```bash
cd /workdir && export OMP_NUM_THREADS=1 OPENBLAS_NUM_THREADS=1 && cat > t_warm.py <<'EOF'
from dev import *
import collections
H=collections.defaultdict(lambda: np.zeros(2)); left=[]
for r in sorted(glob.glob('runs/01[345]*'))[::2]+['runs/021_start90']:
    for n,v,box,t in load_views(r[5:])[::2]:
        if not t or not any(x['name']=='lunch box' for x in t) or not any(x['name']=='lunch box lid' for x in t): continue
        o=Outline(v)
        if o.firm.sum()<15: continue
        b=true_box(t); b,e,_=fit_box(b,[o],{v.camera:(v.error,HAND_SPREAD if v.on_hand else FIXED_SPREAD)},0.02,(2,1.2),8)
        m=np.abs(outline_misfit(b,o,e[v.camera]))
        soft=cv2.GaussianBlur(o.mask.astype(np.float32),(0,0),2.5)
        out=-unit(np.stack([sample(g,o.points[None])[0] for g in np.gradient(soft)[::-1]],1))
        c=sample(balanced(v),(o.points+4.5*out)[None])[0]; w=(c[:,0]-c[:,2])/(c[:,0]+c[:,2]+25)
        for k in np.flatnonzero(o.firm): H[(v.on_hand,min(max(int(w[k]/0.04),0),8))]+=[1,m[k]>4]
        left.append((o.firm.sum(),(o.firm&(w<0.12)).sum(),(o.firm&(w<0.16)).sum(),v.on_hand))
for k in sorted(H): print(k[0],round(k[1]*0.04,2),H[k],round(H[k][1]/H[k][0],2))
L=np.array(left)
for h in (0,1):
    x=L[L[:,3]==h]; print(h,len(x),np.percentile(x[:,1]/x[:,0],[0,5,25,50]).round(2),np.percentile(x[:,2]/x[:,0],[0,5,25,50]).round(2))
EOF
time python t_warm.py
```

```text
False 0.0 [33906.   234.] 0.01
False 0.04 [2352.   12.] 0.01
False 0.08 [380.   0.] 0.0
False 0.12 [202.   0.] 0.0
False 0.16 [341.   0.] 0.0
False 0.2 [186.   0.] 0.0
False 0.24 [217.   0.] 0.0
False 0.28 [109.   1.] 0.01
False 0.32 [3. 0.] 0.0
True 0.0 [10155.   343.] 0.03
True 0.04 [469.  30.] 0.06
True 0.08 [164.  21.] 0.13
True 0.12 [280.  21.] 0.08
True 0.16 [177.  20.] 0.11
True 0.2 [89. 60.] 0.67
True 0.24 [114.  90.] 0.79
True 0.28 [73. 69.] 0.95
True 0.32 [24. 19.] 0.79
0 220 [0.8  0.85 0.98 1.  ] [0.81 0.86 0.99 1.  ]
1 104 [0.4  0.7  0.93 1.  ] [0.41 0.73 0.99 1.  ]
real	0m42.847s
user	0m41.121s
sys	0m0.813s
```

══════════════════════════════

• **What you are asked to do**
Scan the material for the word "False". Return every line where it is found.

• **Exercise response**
False 0.0 [33906.   234.] 0.01
False 0.04 [2352.   12.] 0.01
False 0.08 [380.   0.] 0.0
False 0.12 [202.   0.] 0.0
False 0.16 [341.   0.] 0.0
False 0.2 [186.   0.] 0.0
False 0.24 [217.   0.] 0.0
False 0.28 [109.   1.] 0.01
False 0.32 [3. 0.] 0.0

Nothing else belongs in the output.